So far I have found Spanish 365 to be a good course for the most part. I do not really have any experience reading novels in Spanish so that aspect has been both frustrating and rewarding at the same time. I definitely have enjoyed this course more than Spanish 364, not only because of the content of what we have read, but because we are reading entire works as opposed to excerpts and shorter pieces.
I know that time has been a constraint, but I wish we had been able to spend more time on the individual works and examine them in greater detail, exploring the larger contexts from both historical and societal aspects. For this reason, I am looking forward to spending the second half of the course reading only one book, although I am anticipating a challenge.
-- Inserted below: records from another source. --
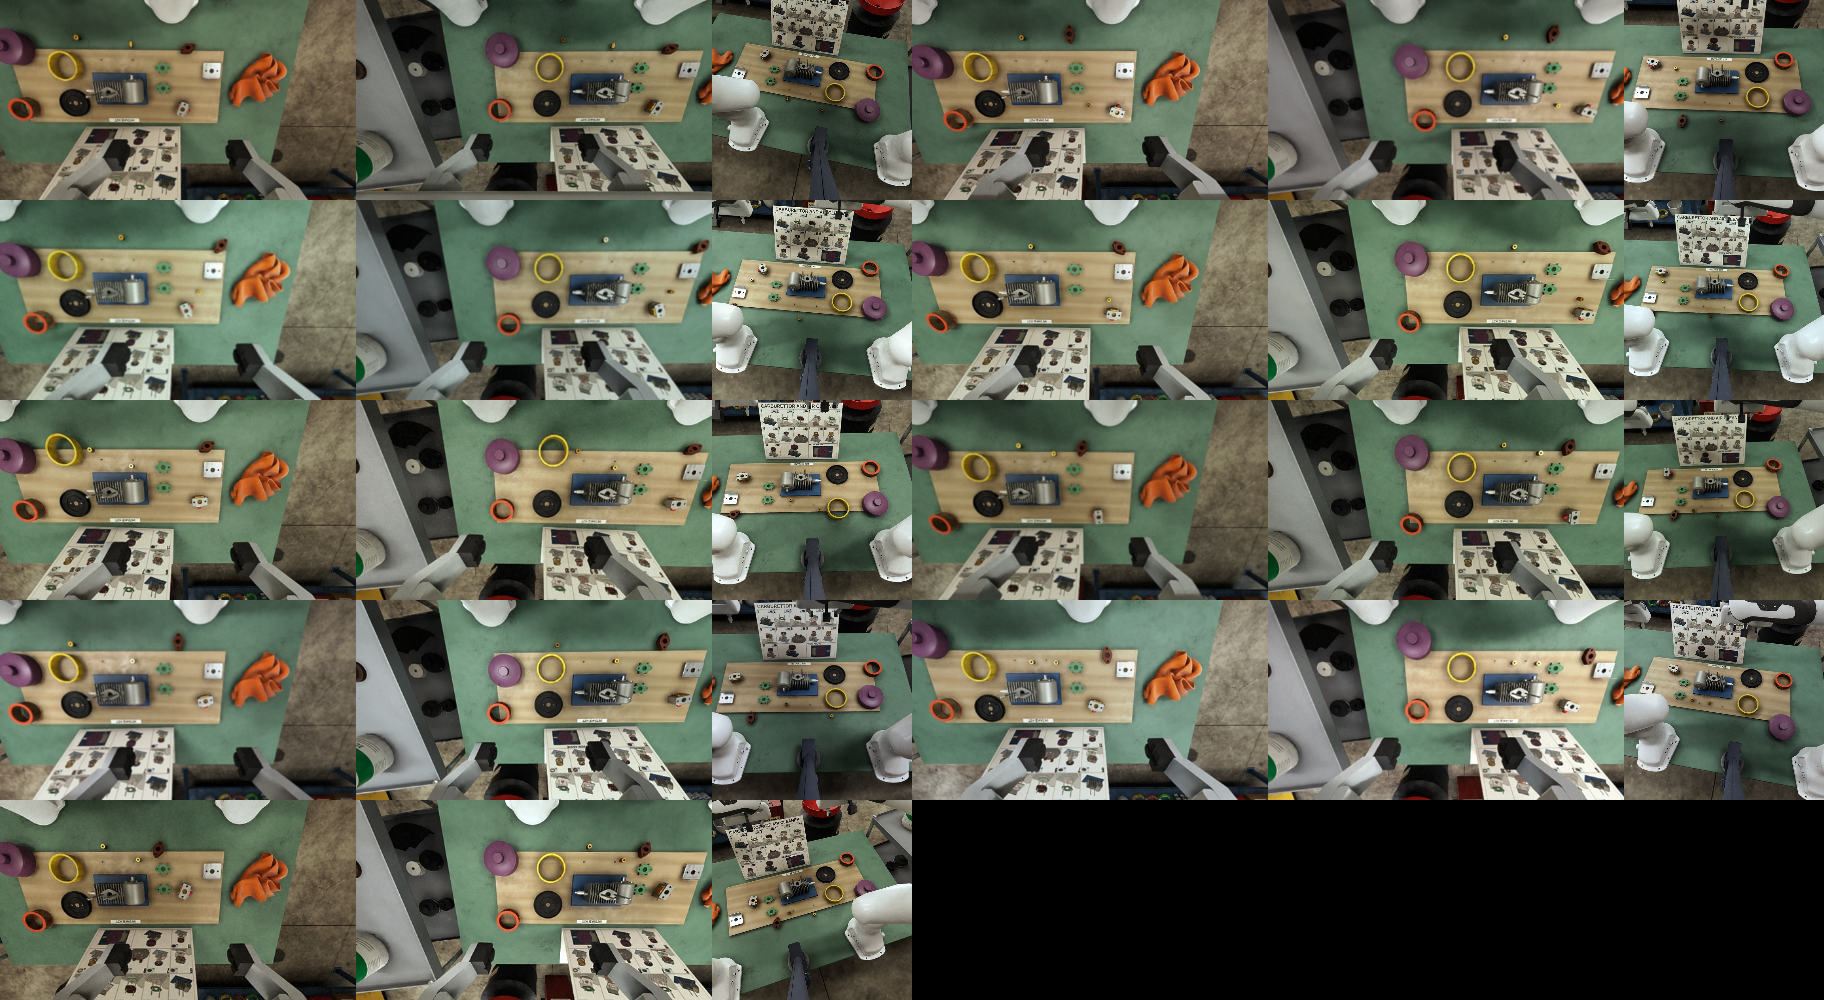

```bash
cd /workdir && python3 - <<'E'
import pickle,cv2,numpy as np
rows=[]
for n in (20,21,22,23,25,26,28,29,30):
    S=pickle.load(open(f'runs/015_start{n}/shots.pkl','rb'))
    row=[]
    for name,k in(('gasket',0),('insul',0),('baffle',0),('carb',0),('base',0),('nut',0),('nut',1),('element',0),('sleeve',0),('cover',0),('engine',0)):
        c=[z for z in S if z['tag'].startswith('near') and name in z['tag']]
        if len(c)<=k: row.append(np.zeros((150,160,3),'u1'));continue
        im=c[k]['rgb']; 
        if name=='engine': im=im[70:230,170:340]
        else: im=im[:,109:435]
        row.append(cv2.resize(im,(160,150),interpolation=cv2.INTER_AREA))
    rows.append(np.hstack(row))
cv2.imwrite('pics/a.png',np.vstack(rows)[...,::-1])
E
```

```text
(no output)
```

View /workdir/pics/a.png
I am not certain why, but I found Cumanda to be the easiest work to read, and Mama Blanca to be the most difficult. Unfortunately Cumanda was the first work we read, so things got a little harder as opposed to easier for me, but I am also finding that practice and experience is helping a lot as well. I think because I found Mama Blanca to be the most difficult it is also why it was my least favorite work. I am not that much of a poetry person, so I don’t feel strongly one way or another about Neruda. I have found both “Piedra callada” and “Las Hortensias” to be entertaining and interesting despite the fact that the former was quite disturbing and the latter was somewhat bizarre. I look forward to spend a great deal of time on Garcia Marquez.
February 28, 2007 at 9:34 am |
Yes, I can see why in some ways Cumandá could appear to be the easiest text we’ve read… It had, for instance, a strong narrative line in the doomed love of the two main characters, and also a clear sense of the difference between civilized and savage. However, I hope that you can also see that on further examination even this book came to be more complex, and the dichotomies that it constructs a little more uncertain. Equally, there might be reasons why other authors might choose to avoid some of the simpler judgments that attract Mera.
February 28, 2007 at 7:05 pm |
Funny that as for easiest and hardest I would have said the exact opposite, though I believe that is a reflection of getting comfortable with reading and learning how fast and how slow I need to read. There is a balance between getting 100 pages of a foreign language simply read, and getting them understood. I also think that Cumanda was so plot driven, that if I read a chapter too fast, I was left wondering what on earth just happened, and where are we now?
March 1, 2007 at 6:49 am |
I agree with you, Im enjoying Spanish 365 more than Spanish 364 because we actually get into the literature completely instead of just reading exerpts from historical documents. I also agree that It would been benefical to spend more time on the works to get better historical understanding of the country from which it originates.